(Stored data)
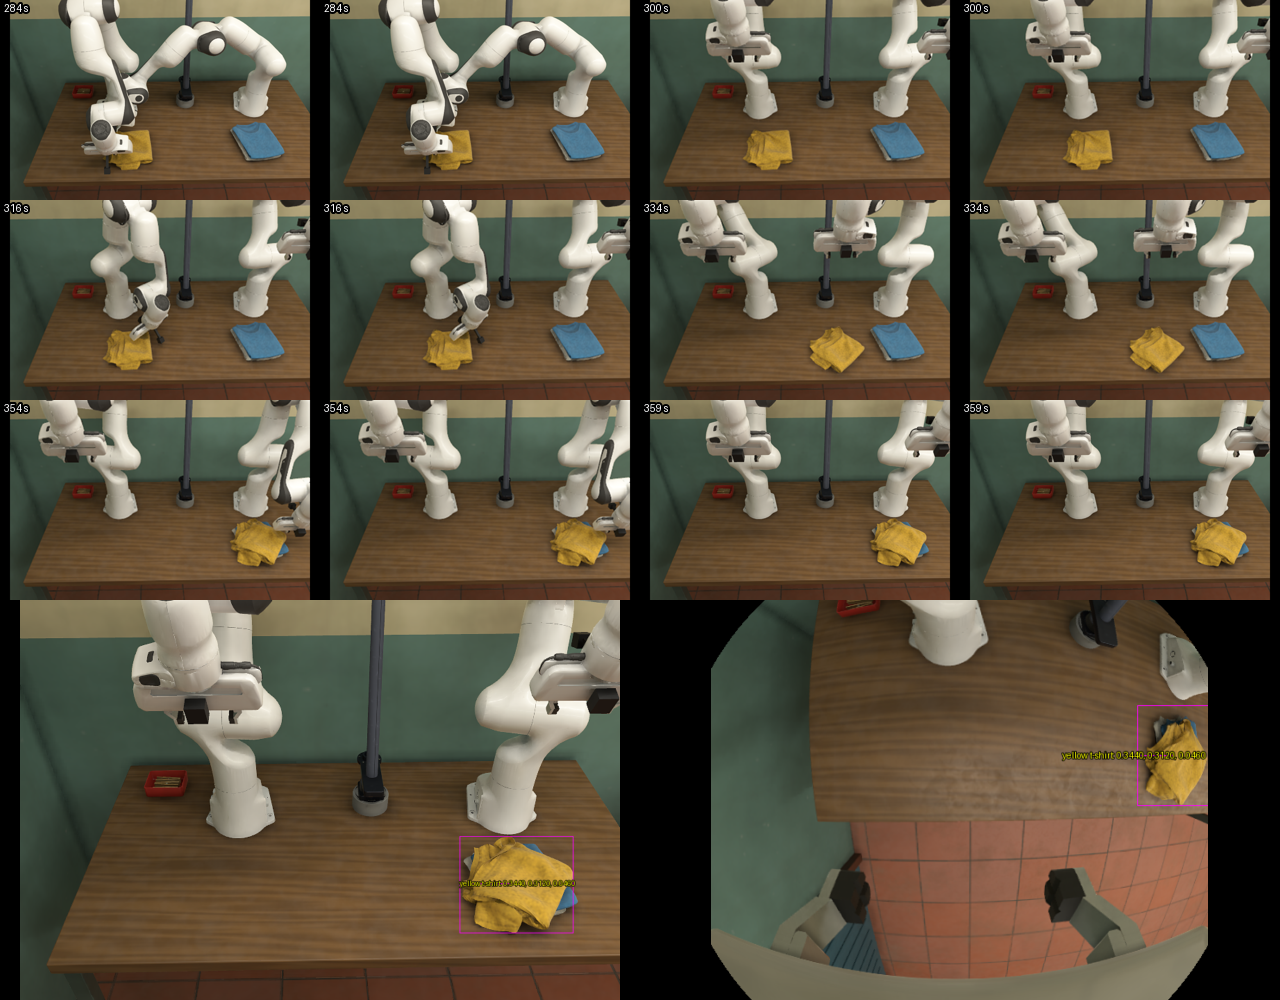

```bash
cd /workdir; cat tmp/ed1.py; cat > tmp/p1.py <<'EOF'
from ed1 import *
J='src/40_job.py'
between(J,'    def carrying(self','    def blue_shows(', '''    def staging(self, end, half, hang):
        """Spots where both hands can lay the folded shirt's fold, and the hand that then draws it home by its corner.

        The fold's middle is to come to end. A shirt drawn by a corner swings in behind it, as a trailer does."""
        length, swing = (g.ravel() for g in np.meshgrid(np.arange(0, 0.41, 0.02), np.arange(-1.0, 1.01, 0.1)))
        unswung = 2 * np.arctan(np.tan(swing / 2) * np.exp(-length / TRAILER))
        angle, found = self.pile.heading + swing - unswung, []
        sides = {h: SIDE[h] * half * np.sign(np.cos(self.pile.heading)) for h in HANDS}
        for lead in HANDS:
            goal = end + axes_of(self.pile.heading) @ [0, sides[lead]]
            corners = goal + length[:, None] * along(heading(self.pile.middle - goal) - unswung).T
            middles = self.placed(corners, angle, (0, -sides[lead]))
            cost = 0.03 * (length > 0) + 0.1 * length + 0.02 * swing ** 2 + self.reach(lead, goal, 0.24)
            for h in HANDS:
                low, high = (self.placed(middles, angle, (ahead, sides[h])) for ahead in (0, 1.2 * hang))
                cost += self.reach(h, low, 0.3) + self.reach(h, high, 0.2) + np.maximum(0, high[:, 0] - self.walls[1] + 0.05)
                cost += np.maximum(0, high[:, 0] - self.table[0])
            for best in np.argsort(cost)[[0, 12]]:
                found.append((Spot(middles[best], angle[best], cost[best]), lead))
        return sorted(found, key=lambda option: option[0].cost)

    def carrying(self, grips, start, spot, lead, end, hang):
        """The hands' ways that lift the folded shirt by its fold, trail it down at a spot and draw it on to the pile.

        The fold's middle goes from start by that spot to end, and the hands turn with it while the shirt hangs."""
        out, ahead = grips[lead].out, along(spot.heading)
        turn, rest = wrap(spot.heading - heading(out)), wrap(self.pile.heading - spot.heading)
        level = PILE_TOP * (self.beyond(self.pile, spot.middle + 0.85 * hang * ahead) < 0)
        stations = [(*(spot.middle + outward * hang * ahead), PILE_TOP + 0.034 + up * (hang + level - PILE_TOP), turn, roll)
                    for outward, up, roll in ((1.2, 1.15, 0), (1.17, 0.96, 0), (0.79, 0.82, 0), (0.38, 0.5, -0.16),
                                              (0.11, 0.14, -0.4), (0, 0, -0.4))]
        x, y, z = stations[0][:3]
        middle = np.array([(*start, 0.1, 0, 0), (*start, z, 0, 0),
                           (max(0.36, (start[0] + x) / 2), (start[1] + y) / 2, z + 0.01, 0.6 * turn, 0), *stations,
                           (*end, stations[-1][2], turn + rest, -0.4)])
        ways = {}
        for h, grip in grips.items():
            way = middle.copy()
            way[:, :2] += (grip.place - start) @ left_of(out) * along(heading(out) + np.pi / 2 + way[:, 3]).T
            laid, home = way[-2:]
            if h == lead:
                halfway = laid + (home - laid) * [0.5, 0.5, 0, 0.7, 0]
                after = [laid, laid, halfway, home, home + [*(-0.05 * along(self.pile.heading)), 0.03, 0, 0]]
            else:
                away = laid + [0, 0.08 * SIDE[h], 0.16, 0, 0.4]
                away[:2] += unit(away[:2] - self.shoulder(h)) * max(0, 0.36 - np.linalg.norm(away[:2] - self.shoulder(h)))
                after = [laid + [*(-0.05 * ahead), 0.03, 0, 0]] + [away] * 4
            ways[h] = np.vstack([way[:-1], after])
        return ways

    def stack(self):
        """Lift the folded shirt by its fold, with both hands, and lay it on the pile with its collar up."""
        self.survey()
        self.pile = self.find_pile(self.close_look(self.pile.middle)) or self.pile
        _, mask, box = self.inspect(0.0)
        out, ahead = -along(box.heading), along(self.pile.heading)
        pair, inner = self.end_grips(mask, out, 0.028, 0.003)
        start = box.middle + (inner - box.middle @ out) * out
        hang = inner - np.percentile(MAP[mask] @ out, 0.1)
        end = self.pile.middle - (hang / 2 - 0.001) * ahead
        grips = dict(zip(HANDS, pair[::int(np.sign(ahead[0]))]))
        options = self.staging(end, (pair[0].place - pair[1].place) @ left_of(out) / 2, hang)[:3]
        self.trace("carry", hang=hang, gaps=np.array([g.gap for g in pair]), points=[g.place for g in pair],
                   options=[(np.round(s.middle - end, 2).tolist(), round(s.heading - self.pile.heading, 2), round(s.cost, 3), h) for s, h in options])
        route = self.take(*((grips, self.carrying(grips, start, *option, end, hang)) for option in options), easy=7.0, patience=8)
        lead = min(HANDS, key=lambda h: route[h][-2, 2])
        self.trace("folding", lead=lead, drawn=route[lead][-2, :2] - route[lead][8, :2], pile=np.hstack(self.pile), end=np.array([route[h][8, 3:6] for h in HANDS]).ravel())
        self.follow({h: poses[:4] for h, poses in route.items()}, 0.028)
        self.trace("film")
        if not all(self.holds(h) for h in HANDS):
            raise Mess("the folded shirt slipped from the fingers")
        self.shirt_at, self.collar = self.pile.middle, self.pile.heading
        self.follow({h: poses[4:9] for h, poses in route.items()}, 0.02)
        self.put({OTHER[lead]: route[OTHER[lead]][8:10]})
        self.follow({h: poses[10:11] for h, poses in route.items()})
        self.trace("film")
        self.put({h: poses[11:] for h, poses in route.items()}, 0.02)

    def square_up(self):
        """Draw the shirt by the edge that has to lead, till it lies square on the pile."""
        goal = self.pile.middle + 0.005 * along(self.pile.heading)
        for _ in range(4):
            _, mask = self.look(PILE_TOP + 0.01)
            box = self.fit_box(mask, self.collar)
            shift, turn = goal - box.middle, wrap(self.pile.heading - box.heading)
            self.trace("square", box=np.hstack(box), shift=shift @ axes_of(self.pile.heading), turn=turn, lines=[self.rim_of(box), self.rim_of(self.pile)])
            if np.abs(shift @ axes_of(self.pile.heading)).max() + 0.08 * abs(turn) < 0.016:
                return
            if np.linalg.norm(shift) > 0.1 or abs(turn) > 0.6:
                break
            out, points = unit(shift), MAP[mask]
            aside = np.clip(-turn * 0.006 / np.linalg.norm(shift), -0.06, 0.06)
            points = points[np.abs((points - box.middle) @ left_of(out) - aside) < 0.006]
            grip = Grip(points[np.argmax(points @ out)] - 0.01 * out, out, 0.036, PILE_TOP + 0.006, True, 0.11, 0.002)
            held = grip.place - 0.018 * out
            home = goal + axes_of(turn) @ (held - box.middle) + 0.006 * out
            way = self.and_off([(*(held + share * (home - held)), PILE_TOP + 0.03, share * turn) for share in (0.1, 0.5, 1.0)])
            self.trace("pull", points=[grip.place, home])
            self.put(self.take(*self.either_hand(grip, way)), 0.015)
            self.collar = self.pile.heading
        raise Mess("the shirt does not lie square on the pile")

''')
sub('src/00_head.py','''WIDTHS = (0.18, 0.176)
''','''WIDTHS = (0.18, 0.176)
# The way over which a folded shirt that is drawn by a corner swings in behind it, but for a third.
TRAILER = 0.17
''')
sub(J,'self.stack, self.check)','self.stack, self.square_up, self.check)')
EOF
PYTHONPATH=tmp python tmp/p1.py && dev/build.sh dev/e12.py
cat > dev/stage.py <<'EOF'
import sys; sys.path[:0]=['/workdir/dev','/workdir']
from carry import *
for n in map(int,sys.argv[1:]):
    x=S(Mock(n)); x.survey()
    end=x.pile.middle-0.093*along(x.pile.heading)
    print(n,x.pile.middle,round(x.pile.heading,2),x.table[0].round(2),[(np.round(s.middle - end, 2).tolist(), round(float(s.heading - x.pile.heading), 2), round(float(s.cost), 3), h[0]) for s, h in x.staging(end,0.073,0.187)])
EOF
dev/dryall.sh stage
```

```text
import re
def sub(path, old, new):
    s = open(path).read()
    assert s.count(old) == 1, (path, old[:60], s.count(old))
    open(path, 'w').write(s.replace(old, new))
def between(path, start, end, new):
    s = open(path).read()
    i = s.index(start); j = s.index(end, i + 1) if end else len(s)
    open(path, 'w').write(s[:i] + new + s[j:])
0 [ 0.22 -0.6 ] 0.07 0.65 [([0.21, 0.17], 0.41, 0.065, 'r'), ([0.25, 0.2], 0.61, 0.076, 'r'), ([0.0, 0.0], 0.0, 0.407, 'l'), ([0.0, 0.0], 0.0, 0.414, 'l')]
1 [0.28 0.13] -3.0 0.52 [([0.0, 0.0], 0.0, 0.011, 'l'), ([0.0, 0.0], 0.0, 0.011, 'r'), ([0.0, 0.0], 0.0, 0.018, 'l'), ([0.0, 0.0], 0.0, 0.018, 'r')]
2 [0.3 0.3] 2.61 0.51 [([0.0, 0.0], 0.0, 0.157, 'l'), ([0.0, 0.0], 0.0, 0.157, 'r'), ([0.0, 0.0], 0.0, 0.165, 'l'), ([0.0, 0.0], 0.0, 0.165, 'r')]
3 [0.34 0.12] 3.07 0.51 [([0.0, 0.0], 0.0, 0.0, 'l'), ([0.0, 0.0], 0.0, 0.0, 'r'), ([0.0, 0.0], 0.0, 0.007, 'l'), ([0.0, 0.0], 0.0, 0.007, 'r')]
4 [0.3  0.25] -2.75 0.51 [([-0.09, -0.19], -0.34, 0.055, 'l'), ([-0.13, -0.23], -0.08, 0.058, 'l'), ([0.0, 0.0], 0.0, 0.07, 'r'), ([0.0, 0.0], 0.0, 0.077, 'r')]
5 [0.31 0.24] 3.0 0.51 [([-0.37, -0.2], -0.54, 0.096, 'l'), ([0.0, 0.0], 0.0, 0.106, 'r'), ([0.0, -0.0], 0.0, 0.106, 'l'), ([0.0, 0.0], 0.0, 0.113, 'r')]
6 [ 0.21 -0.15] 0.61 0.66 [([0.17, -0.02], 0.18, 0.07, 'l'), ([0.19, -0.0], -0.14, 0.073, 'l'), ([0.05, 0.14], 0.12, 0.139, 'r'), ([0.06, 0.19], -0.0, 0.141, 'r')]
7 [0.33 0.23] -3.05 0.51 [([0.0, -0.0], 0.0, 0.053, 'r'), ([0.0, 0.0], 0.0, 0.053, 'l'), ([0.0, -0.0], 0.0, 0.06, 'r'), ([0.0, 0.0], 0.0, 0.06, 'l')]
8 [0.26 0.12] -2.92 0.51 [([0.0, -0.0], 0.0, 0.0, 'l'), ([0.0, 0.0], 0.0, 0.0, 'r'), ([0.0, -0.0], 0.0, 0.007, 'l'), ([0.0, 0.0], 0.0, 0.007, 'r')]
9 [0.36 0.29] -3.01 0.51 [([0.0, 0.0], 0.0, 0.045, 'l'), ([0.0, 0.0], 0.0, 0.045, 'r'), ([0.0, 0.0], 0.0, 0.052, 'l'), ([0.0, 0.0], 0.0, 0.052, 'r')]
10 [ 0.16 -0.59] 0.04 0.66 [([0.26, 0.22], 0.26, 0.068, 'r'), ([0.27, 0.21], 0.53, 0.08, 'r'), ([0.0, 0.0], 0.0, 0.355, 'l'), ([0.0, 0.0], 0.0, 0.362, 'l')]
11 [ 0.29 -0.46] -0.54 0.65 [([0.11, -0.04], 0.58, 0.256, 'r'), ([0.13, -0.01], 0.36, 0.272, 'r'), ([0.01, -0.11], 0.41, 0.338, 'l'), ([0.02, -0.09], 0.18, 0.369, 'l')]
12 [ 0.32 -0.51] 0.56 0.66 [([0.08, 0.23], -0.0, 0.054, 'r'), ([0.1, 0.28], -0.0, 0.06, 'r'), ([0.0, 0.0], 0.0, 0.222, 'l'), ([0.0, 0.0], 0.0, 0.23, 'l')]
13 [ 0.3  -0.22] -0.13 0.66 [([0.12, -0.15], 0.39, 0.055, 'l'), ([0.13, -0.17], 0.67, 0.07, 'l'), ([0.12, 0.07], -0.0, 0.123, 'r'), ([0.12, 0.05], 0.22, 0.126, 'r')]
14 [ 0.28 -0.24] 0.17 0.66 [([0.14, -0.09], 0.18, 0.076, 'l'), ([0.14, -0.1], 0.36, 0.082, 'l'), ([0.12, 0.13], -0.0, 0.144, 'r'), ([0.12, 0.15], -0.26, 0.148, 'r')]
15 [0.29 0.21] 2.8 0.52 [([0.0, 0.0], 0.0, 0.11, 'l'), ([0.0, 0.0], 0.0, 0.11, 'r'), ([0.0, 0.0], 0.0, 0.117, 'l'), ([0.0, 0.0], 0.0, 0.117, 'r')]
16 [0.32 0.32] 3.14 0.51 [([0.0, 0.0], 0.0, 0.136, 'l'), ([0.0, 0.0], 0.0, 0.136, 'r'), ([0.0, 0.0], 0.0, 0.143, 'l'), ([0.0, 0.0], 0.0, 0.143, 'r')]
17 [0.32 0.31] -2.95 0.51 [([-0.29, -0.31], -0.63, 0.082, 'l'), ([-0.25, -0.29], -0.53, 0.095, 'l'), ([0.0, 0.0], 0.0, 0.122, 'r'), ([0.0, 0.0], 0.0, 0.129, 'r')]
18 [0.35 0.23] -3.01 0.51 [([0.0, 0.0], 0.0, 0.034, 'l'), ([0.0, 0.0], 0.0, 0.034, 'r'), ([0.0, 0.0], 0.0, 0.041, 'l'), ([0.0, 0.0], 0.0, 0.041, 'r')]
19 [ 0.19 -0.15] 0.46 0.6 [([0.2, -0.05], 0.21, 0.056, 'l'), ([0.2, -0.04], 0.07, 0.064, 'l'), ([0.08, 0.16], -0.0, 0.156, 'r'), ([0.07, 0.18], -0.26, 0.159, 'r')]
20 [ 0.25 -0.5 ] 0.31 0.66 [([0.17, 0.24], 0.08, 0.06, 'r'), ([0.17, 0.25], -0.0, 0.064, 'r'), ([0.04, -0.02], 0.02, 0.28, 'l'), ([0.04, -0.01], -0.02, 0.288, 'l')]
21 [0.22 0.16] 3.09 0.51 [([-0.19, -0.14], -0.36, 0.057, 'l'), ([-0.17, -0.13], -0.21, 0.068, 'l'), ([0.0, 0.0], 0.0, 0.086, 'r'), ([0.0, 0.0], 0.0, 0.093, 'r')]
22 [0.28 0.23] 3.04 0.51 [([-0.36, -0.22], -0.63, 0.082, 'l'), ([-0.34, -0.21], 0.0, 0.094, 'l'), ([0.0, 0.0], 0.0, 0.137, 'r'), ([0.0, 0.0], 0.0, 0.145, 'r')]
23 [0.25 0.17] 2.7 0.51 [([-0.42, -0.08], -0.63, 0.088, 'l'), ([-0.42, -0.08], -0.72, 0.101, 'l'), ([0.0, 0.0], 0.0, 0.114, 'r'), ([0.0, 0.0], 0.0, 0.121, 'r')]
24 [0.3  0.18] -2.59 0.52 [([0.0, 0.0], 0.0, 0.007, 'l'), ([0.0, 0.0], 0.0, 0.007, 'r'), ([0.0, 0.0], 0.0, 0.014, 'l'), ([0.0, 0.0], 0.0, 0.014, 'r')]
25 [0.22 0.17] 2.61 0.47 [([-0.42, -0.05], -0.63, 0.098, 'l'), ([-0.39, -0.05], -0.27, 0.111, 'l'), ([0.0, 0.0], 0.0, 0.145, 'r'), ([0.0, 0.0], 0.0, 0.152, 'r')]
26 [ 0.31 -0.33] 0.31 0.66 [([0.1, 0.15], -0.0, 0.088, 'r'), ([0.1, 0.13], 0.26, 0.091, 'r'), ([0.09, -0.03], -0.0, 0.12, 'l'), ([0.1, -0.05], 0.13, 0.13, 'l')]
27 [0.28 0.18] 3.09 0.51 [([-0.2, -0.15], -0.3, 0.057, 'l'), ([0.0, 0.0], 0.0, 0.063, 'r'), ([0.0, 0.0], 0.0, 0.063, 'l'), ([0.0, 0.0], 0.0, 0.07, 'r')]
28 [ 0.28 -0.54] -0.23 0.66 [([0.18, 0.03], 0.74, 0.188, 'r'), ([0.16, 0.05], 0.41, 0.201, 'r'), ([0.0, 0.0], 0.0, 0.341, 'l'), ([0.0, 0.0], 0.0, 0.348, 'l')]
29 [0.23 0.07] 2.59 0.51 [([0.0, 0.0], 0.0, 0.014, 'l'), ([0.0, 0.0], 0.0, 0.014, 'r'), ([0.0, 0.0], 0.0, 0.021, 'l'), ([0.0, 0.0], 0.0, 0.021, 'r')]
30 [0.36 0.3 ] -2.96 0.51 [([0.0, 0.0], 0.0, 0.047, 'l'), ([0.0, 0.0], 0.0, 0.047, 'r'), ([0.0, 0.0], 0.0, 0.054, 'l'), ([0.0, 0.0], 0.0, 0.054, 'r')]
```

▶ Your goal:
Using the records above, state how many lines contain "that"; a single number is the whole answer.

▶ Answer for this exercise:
5